The best music of the week is from the Dutch indie king and a Norwegian cult band with self-deprecation


Personal Trainer

Hello Robert. What are you guessing this week?

‘It’s a happy day for Dutch pop music: the Amsterdam band Personal Trainer has released its first album. Big Love blanket (★★★★★, 10 tracks) is a delicious, exciting indie record. Explosive, but also very beautiful in the quiet songs. Intelligent, good lyrics, great hooks, smart guitar parts. And every song is lifted by frontman Willem Smit, who recites his lyrics beautifully. Personal Trainer is one of those bands that is going to do well outside of borders, and we don’t have that very often. They are already playing in England this week.

‘The band, which consists of six members in addition to the lead singer, revolves around Smit. In any case, he is a bit of a spider in the web in Amsterdam’s indie scene. His girlfriend is Pip Blom, lead singer in the band of the same name, so the two are truly the royal couple of indie.
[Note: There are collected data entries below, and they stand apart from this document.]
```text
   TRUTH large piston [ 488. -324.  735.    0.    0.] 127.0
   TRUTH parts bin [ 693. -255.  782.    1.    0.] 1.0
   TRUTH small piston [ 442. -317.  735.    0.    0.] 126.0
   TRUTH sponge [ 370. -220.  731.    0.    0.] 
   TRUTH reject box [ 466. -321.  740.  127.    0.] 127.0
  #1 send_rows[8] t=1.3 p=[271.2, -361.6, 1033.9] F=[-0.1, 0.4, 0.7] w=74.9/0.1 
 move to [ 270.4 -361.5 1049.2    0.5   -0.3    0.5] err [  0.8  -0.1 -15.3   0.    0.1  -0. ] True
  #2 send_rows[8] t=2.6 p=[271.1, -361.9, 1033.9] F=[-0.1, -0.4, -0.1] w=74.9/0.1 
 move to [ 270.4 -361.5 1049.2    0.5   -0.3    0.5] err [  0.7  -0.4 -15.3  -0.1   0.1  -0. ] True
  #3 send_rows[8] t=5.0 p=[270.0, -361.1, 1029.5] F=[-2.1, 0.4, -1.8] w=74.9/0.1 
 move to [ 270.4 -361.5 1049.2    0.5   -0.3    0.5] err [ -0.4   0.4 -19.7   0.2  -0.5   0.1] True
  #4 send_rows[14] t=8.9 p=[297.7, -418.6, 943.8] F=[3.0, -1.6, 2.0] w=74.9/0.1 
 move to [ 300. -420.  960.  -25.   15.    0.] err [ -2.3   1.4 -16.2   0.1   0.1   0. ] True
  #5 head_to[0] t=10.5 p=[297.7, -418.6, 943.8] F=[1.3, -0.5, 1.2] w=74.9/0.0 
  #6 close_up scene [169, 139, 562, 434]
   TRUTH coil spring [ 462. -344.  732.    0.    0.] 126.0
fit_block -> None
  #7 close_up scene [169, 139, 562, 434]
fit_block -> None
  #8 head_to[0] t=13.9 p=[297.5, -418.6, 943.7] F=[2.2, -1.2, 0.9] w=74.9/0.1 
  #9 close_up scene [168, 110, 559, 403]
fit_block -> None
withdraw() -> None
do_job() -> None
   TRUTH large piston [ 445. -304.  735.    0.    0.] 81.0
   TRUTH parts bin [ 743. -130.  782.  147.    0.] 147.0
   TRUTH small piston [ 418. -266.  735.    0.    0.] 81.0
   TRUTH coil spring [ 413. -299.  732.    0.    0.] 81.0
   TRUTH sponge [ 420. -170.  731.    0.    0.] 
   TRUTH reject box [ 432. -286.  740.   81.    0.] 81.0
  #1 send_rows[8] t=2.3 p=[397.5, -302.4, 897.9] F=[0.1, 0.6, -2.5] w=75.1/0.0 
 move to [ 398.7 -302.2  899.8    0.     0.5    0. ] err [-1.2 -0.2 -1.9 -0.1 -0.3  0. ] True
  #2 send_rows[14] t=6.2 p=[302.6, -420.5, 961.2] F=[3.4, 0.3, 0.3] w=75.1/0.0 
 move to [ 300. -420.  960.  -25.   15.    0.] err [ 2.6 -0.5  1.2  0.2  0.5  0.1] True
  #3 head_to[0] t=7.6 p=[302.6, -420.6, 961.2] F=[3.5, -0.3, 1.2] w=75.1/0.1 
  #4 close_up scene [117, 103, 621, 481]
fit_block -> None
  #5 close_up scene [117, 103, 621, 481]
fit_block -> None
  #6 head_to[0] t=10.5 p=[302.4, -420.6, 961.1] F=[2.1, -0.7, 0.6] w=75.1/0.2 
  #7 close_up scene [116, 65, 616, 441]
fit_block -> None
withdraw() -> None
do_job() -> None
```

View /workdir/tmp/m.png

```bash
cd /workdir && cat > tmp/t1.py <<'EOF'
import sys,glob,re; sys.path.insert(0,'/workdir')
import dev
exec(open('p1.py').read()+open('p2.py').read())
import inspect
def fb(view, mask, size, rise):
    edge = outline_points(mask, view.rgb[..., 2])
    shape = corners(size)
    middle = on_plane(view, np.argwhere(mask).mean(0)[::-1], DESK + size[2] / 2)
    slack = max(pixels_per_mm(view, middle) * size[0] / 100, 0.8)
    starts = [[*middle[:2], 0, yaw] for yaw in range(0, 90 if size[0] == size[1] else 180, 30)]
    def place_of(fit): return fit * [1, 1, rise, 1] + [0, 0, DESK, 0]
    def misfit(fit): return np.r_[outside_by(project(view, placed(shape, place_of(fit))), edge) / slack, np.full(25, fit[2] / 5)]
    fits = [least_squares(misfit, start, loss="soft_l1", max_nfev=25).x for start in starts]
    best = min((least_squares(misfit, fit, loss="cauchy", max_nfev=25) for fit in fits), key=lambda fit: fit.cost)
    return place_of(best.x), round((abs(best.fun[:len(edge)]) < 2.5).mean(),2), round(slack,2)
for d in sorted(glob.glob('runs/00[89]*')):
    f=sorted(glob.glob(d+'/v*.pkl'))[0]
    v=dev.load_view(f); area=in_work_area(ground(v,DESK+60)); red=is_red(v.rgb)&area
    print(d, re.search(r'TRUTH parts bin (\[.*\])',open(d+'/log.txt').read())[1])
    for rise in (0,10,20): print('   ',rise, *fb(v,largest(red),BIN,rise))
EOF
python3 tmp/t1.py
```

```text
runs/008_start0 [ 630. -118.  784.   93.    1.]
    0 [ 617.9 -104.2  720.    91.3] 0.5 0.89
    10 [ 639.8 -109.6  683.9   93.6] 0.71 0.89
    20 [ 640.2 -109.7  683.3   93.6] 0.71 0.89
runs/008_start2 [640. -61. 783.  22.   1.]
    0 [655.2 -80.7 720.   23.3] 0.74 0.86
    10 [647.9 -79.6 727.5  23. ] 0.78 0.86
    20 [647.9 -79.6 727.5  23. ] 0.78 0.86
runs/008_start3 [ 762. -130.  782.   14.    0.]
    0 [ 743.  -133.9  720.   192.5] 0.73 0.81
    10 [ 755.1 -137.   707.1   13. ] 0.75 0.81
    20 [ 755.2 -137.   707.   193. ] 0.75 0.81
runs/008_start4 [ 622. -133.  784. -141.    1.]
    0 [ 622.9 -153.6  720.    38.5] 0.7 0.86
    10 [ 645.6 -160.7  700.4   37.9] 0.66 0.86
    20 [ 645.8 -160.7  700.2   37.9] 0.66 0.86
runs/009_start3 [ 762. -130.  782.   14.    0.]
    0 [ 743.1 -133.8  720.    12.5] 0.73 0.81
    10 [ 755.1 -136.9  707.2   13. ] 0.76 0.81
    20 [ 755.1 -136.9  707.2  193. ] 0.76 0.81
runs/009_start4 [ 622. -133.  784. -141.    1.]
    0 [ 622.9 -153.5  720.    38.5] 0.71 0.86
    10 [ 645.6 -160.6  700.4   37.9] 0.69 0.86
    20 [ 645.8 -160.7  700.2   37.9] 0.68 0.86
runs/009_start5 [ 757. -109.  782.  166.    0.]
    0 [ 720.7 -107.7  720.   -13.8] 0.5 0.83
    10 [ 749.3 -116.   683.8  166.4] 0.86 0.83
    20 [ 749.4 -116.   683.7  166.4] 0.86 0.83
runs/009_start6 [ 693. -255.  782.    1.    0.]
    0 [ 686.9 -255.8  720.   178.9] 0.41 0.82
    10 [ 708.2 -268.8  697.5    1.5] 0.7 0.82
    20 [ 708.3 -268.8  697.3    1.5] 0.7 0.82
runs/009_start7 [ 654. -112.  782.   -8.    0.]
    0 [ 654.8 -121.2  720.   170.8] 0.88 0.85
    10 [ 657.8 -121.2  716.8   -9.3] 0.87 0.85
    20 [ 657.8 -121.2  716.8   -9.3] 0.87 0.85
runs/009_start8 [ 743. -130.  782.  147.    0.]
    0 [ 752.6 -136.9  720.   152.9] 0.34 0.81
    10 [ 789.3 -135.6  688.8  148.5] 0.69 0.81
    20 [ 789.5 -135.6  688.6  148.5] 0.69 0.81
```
‘You usually mention all kinds of bands they look like. The beautiful slow song milk sounds a bit like Paul McCartney, further on I also hear a bit of The Kinks, but also LCD Soundsystem. And you really hear the rich pop history that is inside Big blanket of love processed, but the band still has its own sound, they don’t copy anything.

“And even without all those associations from the past, the songs jump out of the speakers. The laser for example, a song you just want to dance to in a club has a nice bouncy guitar groove. And Personal Trainer keeps your attention on each song until the end, as reviewer Pablo Cabenda also writes.

‘Because it’s primarily a live band, they have relatively few listeners on the streaming platforms for the time being, of course they couldn’t play much in recent years. But: they present their album next Sunday at Concerto in Amsterdam, are the support act for De Staat and are also at the Le Guess Who festival in Utrecht. The big crowd will definitely come, especially with this album.’

So on to Norway with Darkthrone.

‘The first thing I noticed about the new Darkthrone was the album cover. The covers of this band were always very morbid and satanic in the nineties, but on the new record Astral Fortress (★★★★☆, 7 songs) you see an old metalhead skating on a Norwegian lake. It immediately indicates the direction of this record, that bit of self-deprecation.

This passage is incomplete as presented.